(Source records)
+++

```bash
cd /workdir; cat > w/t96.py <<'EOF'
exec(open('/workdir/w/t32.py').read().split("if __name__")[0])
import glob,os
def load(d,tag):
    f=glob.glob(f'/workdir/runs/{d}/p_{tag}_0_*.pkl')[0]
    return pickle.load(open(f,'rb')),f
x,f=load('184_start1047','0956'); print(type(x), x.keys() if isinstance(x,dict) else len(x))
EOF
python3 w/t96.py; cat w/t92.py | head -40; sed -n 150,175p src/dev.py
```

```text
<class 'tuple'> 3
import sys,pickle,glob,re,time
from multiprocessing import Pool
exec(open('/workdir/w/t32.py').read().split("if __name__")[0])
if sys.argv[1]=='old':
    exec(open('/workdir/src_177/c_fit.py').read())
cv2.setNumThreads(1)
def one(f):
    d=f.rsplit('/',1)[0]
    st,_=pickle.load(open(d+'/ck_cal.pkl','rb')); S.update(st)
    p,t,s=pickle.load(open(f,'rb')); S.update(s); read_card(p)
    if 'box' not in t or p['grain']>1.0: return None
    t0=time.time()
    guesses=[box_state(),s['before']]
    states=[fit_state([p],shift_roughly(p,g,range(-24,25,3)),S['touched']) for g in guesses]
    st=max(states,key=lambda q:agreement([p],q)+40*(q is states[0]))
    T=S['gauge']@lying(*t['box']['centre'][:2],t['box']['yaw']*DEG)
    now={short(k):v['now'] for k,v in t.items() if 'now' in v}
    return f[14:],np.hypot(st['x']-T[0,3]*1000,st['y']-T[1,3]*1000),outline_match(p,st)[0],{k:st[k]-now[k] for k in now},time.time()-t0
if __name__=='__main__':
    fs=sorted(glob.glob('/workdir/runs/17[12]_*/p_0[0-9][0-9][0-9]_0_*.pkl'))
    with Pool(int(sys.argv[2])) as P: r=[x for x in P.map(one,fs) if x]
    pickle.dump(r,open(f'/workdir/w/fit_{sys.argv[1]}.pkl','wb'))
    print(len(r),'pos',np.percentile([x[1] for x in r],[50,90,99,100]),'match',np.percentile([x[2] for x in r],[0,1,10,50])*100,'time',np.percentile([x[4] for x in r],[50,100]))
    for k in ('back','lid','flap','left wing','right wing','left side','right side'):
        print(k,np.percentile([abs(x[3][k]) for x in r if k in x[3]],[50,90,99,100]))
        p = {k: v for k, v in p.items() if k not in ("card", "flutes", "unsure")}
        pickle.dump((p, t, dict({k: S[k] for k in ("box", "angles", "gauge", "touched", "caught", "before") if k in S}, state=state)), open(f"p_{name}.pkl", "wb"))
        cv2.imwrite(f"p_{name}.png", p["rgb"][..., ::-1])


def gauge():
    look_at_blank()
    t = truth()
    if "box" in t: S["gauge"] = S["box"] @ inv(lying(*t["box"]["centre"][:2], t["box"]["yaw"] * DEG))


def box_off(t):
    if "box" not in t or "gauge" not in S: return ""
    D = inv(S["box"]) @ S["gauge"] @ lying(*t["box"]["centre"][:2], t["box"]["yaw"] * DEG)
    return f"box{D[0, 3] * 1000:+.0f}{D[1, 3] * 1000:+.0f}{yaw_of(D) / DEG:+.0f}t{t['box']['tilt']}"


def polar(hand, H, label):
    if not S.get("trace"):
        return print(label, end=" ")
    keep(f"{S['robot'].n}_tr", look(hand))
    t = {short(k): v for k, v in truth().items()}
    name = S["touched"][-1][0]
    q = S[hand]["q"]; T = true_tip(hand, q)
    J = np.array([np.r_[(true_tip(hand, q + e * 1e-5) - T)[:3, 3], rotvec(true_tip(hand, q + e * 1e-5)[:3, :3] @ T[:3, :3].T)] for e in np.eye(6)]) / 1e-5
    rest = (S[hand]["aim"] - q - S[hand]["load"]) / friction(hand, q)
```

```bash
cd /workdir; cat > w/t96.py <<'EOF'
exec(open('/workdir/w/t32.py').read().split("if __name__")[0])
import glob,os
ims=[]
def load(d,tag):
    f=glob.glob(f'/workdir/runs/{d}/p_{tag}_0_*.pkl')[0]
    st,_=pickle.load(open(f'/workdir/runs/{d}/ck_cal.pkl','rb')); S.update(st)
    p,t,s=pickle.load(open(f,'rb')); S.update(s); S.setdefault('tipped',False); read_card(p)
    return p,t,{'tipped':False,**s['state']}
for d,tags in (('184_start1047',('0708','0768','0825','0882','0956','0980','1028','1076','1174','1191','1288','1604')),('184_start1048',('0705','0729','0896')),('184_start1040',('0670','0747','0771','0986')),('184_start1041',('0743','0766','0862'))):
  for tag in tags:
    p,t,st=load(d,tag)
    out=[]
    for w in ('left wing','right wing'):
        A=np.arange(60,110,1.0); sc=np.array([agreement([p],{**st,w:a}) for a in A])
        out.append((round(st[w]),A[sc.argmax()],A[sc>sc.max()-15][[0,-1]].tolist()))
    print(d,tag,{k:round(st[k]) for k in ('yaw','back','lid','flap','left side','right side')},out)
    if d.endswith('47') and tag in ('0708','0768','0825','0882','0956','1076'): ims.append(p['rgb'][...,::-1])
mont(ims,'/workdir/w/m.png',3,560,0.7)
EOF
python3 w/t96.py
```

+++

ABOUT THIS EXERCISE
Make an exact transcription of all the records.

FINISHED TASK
```bash
cd /workdir; cat > w/t96.py <<'EOF'
exec(open('/workdir/w/t32.py').read().split("if __name__")[0])
import glob,os
def load(d,tag):
    f=glob.glob(f'/workdir/runs/{d}/p_{tag}_0_*.pkl')[0]
    return pickle.load(open(f,'rb')),f
x,f=load('184_start1047','0956'); print(type(x), x.keys() if isinstance(x,dict) else len(x))
EOF
python3 w/t96.py; cat w/t92.py | head -40; sed -n 150,175p src/dev.py
```

```text
<class 'tuple'> 3
import sys,pickle,glob,re,time
from multiprocessing import Pool
exec(open('/workdir/w/t32.py').read().split("if __name__")[0])
if sys.argv[1]=='old':
    exec(open('/workdir/src_177/c_fit.py').read())
cv2.setNumThreads(1)
def one(f):
    d=f.rsplit('/',1)[0]
    st,_=pickle.load(open(d+'/ck_cal.pkl','rb')); S.update(st)
    p,t,s=pickle.load(open(f,'rb')); S.update(s); read_card(p)
    if 'box' not in t or p['grain']>1.0: return None
    t0=time.time()
    guesses=[box_state(),s['before']]
    states=[fit_state([p],shift_roughly(p,g,range(-24,25,3)),S['touched']) for g in guesses]
    st=max(states,key=lambda q:agreement([p],q)+40*(q is states[0]))
    T=S['gauge']@lying(*t['box']['centre'][:2],t['box']['yaw']*DEG)
    now={short(k):v['now'] for k,v in t.items() if 'now' in v}
    return f[14:],np.hypot(st['x']-T[0,3]*1000,st['y']-T[1,3]*1000),outline_match(p,st)[0],{k:st[k]-now[k] for k in now},time.time()-t0
if __name__=='__main__':
    fs=sorted(glob.glob('/workdir/runs/17[12]_*/p_0[0-9][0-9][0-9]_0_*.pkl'))
    with Pool(int(sys.argv[2])) as P: r=[x for x in P.map(one,fs) if x]
    pickle.dump(r,open(f'/workdir/w/fit_{sys.argv[1]}.pkl','wb'))
    print(len(r),'pos',np.percentile([x[1] for x in r],[50,90,99,100]),'match',np.percentile([x[2] for x in r],[0,1,10,50])*100,'time',np.percentile([x[4] for x in r],[50,100]))
    for k in ('back','lid','flap','left wing','right wing','left side','right side'):
        print(k,np.percentile([abs(x[3][k]) for x in r if k in x[3]],[50,90,99,100]))
        p = {k: v for k, v in p.items() if k not in ("card", "flutes", "unsure")}
        pickle.dump((p, t, dict({k: S[k] for k in ("box", "angles", "gauge", "touched", "caught", "before") if k in S}, state=state)), open(f"p_{name}.pkl", "wb"))
        cv2.imwrite(f"p_{name}.png", p["rgb"][..., ::-1])


def gauge():
    look_at_blank()
    t = truth()
    if "box" in t: S["gauge"] = S["box"] @ inv(lying(*t["box"]["centre"][:2], t["box"]["yaw"] * DEG))


def box_off(t):
    if "box" not in t or "gauge" not in S: return ""
    D = inv(S["box"]) @ S["gauge"] @ lying(*t["box"]["centre"][:2], t["box"]["yaw"] * DEG)
    return f"box{D[0, 3] * 1000:+.0f}{D[1, 3] * 1000:+.0f}{yaw_of(D) / DEG:+.0f}t{t['box']['tilt']}"


def polar(hand, H, label):
    if not S.get("trace"):
        return print(label, end=" ")
    keep(f"{S['robot'].n}_tr", look(hand))
    t = {short(k): v for k, v in truth().items()}
    name = S["touched"][-1][0]
    q = S[hand]["q"]; T = true_tip(hand, q)
    J = np.array([np.r_[(true_tip(hand, q + e * 1e-5) - T)[:3, 3], rotvec(true_tip(hand, q + e * 1e-5)[:3, :3] @ T[:3, :3].T)] for e in np.eye(6)]) / 1e-5
    rest = (S[hand]["aim"] - q - S[hand]["load"]) / friction(hand, q)
```

```bash
cd /workdir; cat > w/t96.py <<'EOF'
exec(open('/workdir/w/t32.py').read().split("if __name__")[0])
import glob,os
ims=[]
def load(d,tag):
    f=glob.glob(f'/workdir/runs/{d}/p_{tag}_0_*.pkl')[0]
    st,_=pickle.load(open(f'/workdir/runs/{d}/ck_cal.pkl','rb')); S.update(st)
    p,t,s=pickle.load(open(f,'rb')); S.update(s); S.setdefault('tipped',False); read_card(p)
    return p,t,{'tipped':False,**s['state']}
for d,tags in (('184_start1047',('0708','0768','0825','0882','0956','0980','1028','1076','1174','1191','1288','1604')),('184_start1048',('0705','0729','0896')),('184_start1040',('0670','0747','0771','0986')),('184_start1041',('0743','0766','0862'))):
  for tag in tags:
    p,t,st=load(d,tag)
    out=[]
    for w in ('left wing','right wing'):
        A=np.arange(60,110,1.0); sc=np.array([agreement([p],{**st,w:a}) for a in A])
        out.append((round(st[w]),A[sc.argmax()],A[sc>sc.max()-15][[0,-1]].tolist()))
    print(d,tag,{k:round(st[k]) for k in ('yaw','back','lid','flap','left side','right side')},out)
    if d.endswith('47') and tag in ('0708','0768','0825','0882','0956','1076'): ims.append(p['rgb'][...,::-1])
mont(ims,'/workdir/w/m.png',3,560,0.7)
EOF
python3 w/t96.py
```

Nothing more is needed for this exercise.